While it's become a reviewing cliché to comment on how amazing it is to have yet more hitherto unreleased Sun Ra musical treasures unearthed for our grateful ears, it is my great pleasure here to repeat that cliché. East Two + 5 (the vinyl version) or East Two + 7 (the CD/digital version), just released on Cosmic Myth, is just such a treasure. In fact, it's one of the strongest Ra releases of the last few years.
I will never complain about the continued onslaught of live Ra recordings (like the expanded Somewhere Over the Rainbow on Strut), but I am especially glad that this release primarily features previously unheard studio recordings. East Two focuses on the years 1972 and 1973 (two CD-only tracks are from the mid-'80s). The album's centerpiece is the title track, "East Two," a 15-minute extravaganza recorded at the same 1972 sessions as the Blue Thumb Space Is the Place and the Saturn Discipline 27-II. It's long been rumored that there was much more material from these Streeterville Studio sessions; this piece is the first proof of that, and it's a stunner. Producer Irwin Chusid's liner notes are, as always, detailed and informative, and he tells us that Pat Patrick plays electric bass here. Patrick supplies languid pacing for this slow, almost-but-not-quite processional groove voiced by the horns, accompanied by typical percussive clattering underneath. Ra's ghostly keyboards dip into his quintessential early-'70s sound, adding the swooping glissando effect he used prominently on the Streeterville "Space Is the Place." The mood shares an affinity with "Pan Afro" from Discipline 27-II, but overall the vibe here is more brooding, almost oppressive. The synthesizer lays down the underpinning for an ecstatic Kwame Hadi trumpet solo, followed by a brilliant high-energy, high-register solo from John Gilmore, who is on fire from the onset, matched by Ra's ever more aggressive keyboard comping. Eventually, the melody returns. For all that activity, including a mellow organ solo, the keyboards are relatively subdued. This is a beautiful, well-constructed composition that's easily worth the price of admission.
Besides "East Two," there are two other new Ra compositions that are unique to this collection. "In Tomorrow's Realm," a studio track recorded at Variety Studios in 1973, is a gorgeous, meandering mood piece, floating in mental space. Thanks to the presence of Ronnie Boykins on bass, this piece would have fit perfectly on Astro Black. Too bad it's Boykins' only appearance here. "East Five" is an intriguing studio recording of unknown provenance with really lovely acoustic piano throughout. An alto sax duet is taken over by an exhilarating solo from Gilmore, with Ra accompanying on piano.
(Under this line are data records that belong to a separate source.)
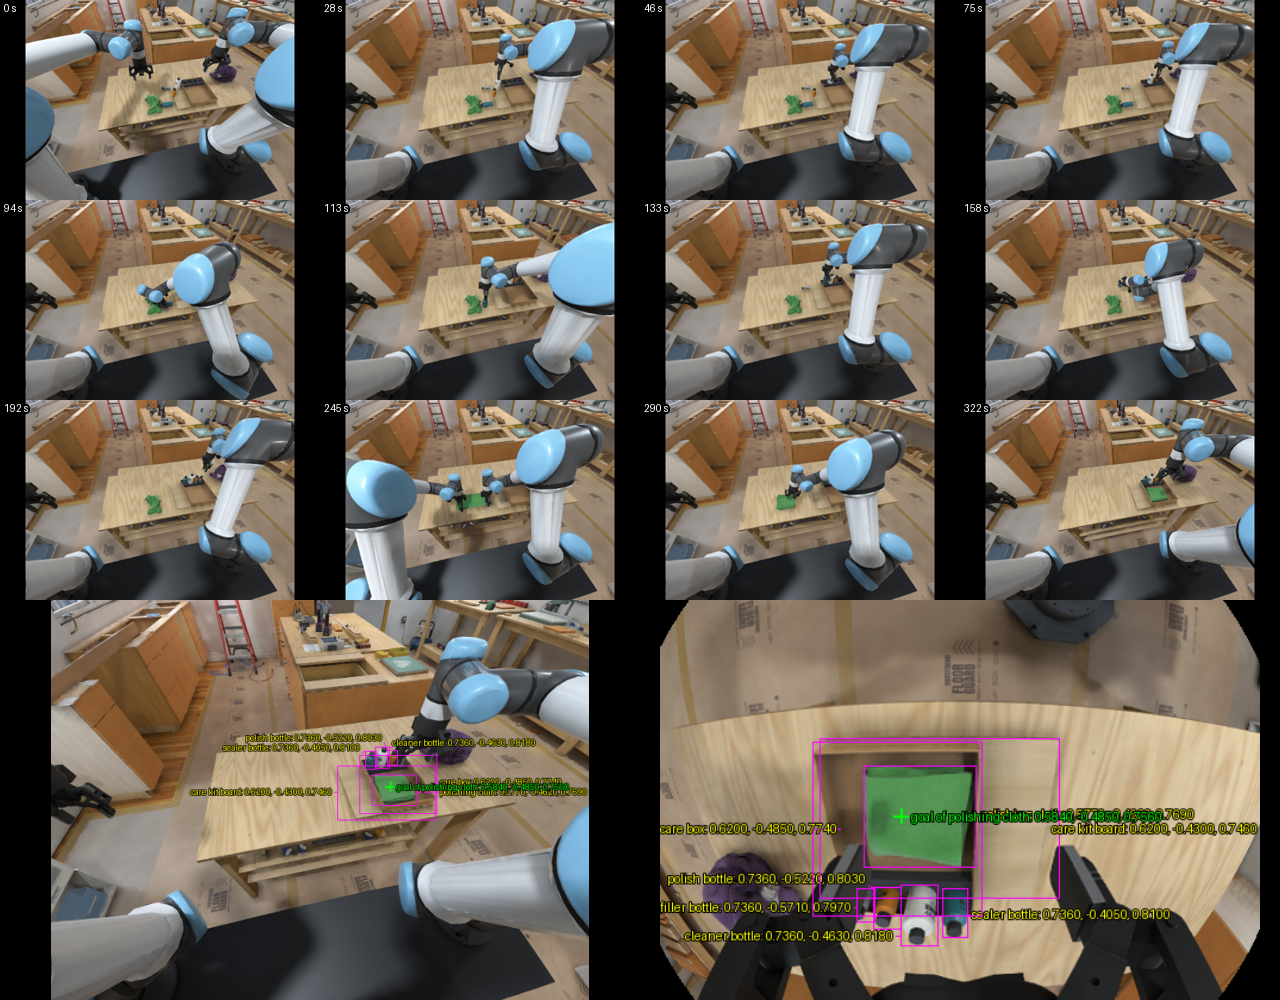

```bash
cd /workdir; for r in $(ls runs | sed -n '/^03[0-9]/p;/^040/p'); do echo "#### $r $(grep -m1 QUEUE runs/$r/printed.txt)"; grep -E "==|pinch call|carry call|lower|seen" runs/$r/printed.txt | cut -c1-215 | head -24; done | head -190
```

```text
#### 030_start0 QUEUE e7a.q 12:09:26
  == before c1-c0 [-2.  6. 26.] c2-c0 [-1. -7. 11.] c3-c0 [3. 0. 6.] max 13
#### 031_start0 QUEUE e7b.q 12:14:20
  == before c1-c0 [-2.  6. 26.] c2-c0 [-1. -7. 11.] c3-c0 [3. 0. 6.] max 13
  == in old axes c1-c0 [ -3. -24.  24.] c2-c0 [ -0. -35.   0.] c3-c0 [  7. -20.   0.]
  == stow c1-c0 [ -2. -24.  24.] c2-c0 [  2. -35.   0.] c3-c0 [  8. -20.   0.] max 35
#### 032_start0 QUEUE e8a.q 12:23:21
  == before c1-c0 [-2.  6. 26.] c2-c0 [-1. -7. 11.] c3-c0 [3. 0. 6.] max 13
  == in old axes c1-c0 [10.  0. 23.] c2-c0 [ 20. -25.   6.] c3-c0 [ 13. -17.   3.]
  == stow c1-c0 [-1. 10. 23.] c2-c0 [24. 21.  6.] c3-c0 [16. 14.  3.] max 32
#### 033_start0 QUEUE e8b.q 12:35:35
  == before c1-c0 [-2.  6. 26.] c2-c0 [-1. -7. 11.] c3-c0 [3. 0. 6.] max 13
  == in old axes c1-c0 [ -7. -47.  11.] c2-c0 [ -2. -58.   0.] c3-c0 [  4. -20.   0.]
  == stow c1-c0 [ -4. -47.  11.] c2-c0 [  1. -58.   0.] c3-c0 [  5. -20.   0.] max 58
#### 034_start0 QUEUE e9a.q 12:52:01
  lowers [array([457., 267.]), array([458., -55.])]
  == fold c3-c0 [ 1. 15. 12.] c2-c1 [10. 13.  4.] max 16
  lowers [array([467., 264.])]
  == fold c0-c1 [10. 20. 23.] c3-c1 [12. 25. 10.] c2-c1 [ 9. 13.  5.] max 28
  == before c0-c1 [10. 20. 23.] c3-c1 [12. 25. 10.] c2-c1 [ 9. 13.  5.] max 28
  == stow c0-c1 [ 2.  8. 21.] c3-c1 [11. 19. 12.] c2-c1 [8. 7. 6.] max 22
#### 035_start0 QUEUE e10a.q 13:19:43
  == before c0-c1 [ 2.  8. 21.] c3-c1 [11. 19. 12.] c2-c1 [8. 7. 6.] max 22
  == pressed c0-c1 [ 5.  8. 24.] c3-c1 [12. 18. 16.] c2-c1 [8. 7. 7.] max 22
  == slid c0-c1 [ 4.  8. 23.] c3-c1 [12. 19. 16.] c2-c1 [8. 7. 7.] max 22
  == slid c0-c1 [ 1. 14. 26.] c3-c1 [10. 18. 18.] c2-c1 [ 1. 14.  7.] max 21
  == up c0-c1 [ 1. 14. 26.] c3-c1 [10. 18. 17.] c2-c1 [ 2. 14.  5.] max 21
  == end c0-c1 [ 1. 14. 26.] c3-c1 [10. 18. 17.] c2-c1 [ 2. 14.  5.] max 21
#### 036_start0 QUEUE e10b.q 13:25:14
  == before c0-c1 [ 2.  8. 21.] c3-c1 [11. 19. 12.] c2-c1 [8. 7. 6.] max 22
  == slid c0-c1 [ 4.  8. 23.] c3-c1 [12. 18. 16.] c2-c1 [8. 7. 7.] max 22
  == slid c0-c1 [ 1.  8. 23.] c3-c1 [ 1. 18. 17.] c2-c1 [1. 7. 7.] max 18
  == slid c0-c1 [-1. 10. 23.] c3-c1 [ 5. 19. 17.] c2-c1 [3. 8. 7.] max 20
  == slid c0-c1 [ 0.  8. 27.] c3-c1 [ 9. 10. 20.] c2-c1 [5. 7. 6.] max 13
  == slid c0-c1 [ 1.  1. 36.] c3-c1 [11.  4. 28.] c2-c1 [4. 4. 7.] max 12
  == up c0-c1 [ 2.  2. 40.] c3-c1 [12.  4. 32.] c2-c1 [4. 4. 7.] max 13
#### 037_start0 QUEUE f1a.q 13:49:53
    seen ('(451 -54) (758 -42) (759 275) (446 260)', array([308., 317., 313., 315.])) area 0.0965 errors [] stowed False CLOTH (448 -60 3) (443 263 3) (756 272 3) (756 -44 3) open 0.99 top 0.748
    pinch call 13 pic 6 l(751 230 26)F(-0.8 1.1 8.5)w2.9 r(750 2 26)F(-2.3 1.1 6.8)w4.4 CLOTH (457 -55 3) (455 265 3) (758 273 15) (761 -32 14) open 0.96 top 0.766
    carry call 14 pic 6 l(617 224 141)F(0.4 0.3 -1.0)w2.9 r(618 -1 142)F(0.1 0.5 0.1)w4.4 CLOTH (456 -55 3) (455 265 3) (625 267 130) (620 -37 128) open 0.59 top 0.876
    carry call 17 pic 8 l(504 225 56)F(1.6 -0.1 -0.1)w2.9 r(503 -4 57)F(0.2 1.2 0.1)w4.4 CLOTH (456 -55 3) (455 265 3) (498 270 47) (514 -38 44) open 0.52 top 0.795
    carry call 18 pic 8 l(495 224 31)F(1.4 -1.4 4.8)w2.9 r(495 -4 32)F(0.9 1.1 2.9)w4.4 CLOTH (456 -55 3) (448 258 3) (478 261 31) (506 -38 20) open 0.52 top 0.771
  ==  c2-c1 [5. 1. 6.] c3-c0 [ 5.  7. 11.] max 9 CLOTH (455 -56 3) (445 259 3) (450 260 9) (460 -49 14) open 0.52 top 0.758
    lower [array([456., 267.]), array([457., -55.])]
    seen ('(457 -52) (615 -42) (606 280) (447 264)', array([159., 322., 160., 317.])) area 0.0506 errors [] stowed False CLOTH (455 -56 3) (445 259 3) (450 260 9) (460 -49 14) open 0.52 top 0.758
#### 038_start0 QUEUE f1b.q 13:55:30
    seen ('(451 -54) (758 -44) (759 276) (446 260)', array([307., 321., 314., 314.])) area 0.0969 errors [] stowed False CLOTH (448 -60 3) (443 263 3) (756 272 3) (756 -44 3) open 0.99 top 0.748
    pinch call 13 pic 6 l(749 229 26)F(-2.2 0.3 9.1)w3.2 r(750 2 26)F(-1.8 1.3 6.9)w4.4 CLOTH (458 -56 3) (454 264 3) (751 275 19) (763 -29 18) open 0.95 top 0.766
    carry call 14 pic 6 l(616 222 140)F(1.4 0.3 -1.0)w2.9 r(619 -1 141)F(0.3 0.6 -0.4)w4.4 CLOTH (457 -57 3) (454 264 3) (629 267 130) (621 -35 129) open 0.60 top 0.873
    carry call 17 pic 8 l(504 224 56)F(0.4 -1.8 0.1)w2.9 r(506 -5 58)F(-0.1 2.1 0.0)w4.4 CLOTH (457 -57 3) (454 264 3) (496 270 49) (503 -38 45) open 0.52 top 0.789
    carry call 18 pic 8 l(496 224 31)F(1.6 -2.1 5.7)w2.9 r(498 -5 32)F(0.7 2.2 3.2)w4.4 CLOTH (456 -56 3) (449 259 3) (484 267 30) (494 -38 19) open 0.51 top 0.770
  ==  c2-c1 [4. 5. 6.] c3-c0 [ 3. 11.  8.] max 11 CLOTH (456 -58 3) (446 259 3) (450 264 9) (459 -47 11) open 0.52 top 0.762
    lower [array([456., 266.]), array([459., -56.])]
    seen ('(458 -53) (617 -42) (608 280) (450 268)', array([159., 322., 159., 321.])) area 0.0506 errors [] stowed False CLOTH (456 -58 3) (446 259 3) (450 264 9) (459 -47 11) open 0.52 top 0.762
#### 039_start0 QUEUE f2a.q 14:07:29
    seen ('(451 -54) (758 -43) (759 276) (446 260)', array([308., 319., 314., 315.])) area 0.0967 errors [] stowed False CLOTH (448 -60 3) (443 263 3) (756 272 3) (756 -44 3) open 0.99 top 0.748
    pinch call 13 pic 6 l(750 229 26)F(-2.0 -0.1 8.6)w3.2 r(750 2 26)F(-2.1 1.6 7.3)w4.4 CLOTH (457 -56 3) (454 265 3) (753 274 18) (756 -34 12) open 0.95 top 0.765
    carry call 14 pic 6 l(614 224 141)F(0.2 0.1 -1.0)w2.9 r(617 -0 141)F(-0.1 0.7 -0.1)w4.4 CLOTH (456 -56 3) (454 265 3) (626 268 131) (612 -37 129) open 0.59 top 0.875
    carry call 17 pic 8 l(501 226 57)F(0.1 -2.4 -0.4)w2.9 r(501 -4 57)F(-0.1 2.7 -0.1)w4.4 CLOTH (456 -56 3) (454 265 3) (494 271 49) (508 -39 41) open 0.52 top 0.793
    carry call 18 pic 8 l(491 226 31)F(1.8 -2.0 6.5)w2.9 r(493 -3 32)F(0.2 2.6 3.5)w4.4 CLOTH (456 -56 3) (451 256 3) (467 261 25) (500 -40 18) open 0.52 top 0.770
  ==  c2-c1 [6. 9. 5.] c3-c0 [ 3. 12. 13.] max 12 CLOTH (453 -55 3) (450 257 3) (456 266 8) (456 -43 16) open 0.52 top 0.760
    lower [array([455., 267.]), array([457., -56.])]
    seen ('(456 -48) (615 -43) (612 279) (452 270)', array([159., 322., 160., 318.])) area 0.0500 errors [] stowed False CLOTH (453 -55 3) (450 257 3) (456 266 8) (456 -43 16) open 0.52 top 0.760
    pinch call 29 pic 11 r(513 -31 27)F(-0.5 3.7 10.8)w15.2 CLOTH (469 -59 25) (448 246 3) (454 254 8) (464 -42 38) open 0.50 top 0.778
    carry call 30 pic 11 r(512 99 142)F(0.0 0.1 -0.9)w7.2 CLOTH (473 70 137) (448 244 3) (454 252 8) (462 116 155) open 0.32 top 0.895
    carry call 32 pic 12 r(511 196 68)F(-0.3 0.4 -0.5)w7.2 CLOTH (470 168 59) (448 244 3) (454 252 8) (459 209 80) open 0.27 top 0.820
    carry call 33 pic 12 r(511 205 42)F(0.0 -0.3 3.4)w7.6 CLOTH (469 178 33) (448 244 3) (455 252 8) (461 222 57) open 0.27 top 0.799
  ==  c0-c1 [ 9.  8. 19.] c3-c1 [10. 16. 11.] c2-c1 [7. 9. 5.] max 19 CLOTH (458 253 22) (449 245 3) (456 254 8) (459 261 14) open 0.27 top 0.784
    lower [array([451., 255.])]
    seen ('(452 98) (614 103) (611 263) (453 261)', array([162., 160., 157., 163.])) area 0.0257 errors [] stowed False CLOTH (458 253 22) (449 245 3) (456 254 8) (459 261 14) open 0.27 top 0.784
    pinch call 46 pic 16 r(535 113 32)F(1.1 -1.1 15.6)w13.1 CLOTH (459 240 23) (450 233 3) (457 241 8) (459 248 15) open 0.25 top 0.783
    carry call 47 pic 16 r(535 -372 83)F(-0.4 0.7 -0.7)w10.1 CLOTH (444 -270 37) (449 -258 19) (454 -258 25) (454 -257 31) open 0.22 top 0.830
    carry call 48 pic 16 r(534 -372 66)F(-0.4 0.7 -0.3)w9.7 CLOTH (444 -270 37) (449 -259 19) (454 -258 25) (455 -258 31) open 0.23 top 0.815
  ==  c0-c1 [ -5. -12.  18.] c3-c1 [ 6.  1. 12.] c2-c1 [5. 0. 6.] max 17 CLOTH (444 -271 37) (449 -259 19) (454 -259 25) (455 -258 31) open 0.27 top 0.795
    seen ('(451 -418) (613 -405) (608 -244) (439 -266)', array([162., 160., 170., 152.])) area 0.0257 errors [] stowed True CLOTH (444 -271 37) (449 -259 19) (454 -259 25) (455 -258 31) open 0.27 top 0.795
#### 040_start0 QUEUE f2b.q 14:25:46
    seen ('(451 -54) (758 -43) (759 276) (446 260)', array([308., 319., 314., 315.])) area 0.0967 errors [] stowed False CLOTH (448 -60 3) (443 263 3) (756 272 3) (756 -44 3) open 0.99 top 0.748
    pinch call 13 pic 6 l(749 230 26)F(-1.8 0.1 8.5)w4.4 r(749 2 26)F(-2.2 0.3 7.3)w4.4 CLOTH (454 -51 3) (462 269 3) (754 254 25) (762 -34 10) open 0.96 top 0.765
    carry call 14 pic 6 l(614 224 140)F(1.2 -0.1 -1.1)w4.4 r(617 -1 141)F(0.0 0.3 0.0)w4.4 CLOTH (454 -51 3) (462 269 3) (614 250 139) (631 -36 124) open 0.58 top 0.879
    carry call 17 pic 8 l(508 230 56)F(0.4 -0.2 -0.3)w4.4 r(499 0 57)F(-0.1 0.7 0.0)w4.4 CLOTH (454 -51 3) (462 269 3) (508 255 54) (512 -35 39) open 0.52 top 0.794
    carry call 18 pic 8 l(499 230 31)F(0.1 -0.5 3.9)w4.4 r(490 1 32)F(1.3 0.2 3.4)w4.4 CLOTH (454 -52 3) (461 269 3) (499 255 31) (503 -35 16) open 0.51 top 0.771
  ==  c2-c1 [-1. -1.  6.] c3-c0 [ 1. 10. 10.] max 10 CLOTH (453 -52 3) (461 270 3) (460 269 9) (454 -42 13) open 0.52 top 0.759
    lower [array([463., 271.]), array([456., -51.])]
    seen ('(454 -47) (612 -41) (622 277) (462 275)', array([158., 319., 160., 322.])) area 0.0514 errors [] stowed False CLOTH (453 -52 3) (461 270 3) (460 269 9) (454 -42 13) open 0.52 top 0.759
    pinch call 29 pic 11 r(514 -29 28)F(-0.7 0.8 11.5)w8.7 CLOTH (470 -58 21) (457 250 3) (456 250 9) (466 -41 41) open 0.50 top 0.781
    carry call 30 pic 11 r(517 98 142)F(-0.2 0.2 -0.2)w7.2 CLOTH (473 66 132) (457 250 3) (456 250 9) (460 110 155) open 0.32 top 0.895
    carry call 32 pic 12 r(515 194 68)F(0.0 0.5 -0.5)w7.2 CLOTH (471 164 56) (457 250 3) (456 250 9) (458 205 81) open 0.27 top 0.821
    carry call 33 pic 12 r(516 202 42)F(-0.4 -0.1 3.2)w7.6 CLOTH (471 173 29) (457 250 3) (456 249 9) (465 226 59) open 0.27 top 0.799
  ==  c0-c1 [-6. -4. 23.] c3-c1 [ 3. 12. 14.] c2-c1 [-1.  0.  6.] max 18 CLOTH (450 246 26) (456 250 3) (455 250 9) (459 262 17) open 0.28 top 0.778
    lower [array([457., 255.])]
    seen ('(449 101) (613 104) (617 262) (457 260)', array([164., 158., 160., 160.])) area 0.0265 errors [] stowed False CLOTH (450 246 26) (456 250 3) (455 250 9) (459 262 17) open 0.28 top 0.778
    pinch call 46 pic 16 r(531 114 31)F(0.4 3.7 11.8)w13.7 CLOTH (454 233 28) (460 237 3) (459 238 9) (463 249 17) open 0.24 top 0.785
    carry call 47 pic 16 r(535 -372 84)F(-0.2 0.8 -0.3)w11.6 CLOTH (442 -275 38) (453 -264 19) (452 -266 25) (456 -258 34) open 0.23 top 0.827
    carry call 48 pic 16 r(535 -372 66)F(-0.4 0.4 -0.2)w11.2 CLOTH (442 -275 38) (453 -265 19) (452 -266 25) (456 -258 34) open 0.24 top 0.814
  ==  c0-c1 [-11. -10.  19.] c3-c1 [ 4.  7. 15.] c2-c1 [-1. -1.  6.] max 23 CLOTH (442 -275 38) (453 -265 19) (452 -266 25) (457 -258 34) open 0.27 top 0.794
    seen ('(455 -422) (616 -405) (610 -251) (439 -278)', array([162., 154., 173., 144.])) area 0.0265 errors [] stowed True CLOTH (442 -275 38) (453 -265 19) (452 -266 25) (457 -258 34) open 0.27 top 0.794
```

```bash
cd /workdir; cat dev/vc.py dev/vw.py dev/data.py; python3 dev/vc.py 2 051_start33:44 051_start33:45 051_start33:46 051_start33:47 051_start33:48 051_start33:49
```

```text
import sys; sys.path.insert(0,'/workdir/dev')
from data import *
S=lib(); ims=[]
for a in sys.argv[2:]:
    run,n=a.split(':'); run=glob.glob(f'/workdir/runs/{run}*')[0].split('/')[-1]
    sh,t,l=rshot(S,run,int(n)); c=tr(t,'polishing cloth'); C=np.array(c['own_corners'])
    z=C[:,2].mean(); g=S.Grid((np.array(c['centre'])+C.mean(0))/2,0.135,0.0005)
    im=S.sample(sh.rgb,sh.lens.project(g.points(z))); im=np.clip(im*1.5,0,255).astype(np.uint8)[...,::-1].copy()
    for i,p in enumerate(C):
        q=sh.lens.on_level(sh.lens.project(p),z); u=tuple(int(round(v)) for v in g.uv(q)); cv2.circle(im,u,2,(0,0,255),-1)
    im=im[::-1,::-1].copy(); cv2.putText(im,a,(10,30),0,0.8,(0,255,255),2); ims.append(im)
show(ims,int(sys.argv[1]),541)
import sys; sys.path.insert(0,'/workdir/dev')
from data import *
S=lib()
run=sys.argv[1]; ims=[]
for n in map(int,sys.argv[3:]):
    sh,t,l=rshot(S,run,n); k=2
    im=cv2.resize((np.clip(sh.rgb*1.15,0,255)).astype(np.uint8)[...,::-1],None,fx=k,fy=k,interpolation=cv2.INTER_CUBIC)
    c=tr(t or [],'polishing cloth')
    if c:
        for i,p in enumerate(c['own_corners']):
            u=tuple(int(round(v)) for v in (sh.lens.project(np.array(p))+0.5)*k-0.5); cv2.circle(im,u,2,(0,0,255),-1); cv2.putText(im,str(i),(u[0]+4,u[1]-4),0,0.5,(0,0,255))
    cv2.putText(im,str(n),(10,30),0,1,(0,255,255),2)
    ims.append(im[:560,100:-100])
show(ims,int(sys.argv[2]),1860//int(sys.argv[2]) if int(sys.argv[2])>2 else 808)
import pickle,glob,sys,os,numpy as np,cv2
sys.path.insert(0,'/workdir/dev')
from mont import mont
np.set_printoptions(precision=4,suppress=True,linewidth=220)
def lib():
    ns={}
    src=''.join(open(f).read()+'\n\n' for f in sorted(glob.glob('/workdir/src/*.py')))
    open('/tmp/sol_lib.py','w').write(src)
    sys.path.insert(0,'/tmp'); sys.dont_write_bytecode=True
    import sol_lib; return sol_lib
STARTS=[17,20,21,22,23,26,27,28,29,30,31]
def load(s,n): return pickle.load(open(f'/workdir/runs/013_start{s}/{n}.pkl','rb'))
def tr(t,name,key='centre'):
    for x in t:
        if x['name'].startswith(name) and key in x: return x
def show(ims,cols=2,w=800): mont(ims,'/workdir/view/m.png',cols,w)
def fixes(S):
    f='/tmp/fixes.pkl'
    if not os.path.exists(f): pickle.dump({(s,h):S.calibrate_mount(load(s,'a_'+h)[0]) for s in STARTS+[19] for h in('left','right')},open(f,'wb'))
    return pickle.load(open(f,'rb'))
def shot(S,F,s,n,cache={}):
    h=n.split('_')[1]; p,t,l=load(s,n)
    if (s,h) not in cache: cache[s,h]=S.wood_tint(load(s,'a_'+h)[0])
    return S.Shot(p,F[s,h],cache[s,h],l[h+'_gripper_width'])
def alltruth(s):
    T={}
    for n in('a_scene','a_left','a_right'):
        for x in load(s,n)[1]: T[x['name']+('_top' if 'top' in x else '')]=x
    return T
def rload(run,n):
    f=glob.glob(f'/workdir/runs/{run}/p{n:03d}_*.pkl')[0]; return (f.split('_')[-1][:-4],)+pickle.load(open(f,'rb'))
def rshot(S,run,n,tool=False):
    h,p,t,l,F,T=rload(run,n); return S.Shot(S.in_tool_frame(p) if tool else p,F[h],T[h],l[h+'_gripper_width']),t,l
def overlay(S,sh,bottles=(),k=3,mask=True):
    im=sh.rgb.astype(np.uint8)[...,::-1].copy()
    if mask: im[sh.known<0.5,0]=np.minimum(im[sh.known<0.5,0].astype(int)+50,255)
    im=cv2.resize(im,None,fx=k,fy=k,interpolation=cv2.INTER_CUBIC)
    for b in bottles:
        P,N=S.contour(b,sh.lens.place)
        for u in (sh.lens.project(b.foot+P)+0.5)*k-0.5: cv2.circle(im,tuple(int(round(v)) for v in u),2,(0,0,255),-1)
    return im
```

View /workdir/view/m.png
As the piece develops, with the horns coming in, it brings to mind some of the out group playing on Heliocentric Worlds. This is another fantastic track.
The only other piece here from Streeterville is an alternate take of "Rocket #9" with a slightly different arrangement that doesn't add much to the superior version released on Blue Thumb. The other Ra standards, "Lights on a Satellite" from the '70s and "Fate in a Pleasant Mood" (CD only) from a live show in 1984, are nice but don't really depart from previously-heard versions. "Fate" follows closely the arrangement used in the 1983 show on the Leo CD Love in Outer Space: Live in Utrecht.
Chusid tells us that the version of "Yesterdays," from an unknown concert ca. 1972, is the earliest-known concert appearance of this 1933 jazz standard obviously loved by Ra. It starts off with an engaging, seemingly unrelated solo keyboard intro, and the piece as a whole is wonderful--I've never heard him play it this way before.
Finally, the second CD-only track is "The Place of Five Points." This is a 1985 live version of a composition originally appearing on the studio LP Omniverse. It is one of only three live versions of this composition (Chusid claims this is the only one, but Earthly Recordings lists two more). With Ra's well-tuned solo acoustic piano front and center (tuned pianos were much more of a rarity for live Ra than you'd expect for the '80s), the mood of this live version readily evokes the feel of both Omniverse and its piano trio companion God Is More than Love Can Ever Be.
So, East Two is a hodge-podge of material, and even though the pieces come from several sources, the album flows just fine. And while it's nice to hear new versions of familiar songs, the aspect of this release that makes it a superlative collection is the inclusion of the three new compositions.